Wainuiomata is the newest treatment plant in our network, opened in 1993. It usually supplies water for Wainuiomata and, together with the Waterloo Water Treatment Plant, Wellington's business district and the city's southern and eastern suburbs.

Wainuiomata treatment process:

  1. Water is drawn from the rivers/creeks at weirs. These intakes have screens at their openings, which acts like a sieves, and stops any rocks, sticks and other large debris from entering into the treatment plant.
  2. Once the water has been strained, carbon dioxide and lime are added to adjust the pH and alkalinity of the water (this is because the water in the Wellington Region is 'soft' and the lime and carbon dioxide help reduce the corrosive effect of the water on pipes and fittings).
  3. The contaminants and dirt particles in the river water are very small and are negatively charged, which causes them to repel each other. To help counter this, the water is then coagulated. Coagulation is the process where positively charged chemicals are mixed into the water, which works to attract the contaminants and dirt, rather like a magnet. Coagulation reactions enable us to then better separate any extra dirt in the water.
  4. Once the coagulant chemical has been added, time is needed for the contaminants and dirt to bump and stick together, so forming clumps. This process is helped along using 5 Flocculation chambers.
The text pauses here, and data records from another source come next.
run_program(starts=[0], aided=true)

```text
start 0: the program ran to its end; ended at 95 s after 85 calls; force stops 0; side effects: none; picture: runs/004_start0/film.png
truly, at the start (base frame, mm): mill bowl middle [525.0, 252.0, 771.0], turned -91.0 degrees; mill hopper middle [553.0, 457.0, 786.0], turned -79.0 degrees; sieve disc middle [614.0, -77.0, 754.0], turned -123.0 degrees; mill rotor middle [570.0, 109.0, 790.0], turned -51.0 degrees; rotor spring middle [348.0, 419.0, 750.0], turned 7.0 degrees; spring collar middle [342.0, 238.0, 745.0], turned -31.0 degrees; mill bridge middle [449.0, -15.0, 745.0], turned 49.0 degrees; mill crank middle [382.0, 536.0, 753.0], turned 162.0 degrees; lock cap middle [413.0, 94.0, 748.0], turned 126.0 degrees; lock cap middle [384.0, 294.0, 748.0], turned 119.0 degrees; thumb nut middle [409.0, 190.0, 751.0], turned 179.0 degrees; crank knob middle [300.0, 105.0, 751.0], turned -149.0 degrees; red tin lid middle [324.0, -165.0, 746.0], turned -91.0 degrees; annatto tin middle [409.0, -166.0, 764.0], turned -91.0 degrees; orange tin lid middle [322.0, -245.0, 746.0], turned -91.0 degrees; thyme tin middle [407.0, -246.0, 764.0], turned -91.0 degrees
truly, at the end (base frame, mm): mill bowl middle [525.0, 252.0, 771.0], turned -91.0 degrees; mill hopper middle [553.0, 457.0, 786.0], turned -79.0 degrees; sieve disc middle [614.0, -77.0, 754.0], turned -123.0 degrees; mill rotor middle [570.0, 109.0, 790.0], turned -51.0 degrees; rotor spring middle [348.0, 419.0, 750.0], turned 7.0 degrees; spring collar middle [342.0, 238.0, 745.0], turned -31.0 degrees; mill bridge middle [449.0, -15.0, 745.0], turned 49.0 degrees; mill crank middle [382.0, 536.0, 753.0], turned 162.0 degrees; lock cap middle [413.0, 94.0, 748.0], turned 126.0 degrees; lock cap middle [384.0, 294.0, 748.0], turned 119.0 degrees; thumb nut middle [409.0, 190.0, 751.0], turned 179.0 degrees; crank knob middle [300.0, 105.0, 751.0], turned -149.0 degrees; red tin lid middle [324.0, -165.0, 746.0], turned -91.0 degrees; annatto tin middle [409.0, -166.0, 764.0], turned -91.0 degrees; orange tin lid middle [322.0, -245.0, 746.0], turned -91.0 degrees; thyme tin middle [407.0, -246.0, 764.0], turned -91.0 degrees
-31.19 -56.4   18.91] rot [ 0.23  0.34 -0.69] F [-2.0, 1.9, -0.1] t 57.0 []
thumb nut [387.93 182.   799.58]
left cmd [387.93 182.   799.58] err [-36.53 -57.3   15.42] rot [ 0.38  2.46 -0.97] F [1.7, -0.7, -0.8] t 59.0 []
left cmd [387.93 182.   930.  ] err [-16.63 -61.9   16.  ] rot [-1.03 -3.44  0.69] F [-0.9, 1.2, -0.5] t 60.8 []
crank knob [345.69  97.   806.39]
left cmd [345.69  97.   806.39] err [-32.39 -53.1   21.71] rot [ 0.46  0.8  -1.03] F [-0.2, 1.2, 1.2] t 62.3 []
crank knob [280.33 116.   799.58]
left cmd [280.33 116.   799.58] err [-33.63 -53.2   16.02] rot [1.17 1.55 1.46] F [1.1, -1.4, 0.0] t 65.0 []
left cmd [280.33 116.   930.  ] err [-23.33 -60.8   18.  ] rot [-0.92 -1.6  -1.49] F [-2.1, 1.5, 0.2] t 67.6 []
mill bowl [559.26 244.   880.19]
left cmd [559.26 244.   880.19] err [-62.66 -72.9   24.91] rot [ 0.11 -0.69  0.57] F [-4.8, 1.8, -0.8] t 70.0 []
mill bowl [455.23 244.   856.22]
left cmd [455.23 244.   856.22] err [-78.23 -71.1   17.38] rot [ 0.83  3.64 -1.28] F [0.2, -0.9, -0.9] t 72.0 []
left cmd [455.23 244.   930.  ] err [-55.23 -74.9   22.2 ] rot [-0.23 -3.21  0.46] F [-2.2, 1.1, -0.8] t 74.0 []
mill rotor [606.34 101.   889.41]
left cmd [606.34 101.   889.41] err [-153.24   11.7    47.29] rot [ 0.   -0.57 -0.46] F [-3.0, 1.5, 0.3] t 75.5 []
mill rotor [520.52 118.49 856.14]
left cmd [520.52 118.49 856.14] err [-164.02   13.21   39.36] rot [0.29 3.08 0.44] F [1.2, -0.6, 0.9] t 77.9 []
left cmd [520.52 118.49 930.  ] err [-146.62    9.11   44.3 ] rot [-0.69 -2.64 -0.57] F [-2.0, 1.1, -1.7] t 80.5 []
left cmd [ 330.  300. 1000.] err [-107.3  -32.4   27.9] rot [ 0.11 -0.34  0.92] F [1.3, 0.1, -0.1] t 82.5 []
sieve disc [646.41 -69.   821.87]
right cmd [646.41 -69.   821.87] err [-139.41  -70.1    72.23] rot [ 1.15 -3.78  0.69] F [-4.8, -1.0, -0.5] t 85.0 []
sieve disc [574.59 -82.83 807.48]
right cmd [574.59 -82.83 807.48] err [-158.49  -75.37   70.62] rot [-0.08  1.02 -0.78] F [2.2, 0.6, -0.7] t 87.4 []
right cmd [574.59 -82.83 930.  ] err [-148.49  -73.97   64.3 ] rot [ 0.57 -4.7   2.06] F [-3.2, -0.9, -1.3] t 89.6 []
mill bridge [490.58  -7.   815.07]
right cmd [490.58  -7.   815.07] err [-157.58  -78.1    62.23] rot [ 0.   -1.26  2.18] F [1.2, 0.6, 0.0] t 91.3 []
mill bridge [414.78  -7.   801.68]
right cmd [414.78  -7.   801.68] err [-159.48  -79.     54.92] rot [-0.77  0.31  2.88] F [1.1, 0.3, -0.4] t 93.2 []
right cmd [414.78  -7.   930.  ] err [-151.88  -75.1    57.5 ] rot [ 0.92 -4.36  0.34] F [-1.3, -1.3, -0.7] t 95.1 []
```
Water in the flocculation chambers is gently mixed with large paddles to help the clumps form, called 'flocs'. They often look like tiny tufts of brown cotton wool. These flocs are allowed to increase in size up to an optimum point so they do not become heavy enough to settle out of the water, so they can be easily removed by separation and filtration.
  5. To separate the water from the floc particles, both flow into, a clarification process called dissolved air flotation. This involves injecting pressurised water containing dissolved air into the water. The air comes out of this solution in the same way that carbon dioxide gas is released from a bottle of soft drink when you unscrew the cap. Millions of tiny air bubbles rise, clinging to the floc and lifting them to the surface where they form a ‘scum’ and can be scraped off into a waste pipe.
  6. The clarified water is then passed down through filter beds containing, sand. Any remaining floc* is trapped in the filter beds.
    *Floc from the filters and clarifier tanks is passed through a waste treatment process, which separates the liquid and solid components and concentrates the solid waste for disposal in landfills.
  7. Filtered water is then disinfected by adding a small quantity of chlorine are then added. Chlorine guards against the risk of treated water becoming contaminated within the distribution system (the drinking water network) and is a precaution against the slim possibility of contaminants getting through the treatment process. The amount of chlorine used is measured and dosed to target a minimum residual of 0.2 parts per million at the far end of our distribution system.
  8. The pH of the treated water is adjusted again using lime, to protect our pipe network from corrosion, and flouride is added for dental protection (in Wainuiomata and at Te Marua).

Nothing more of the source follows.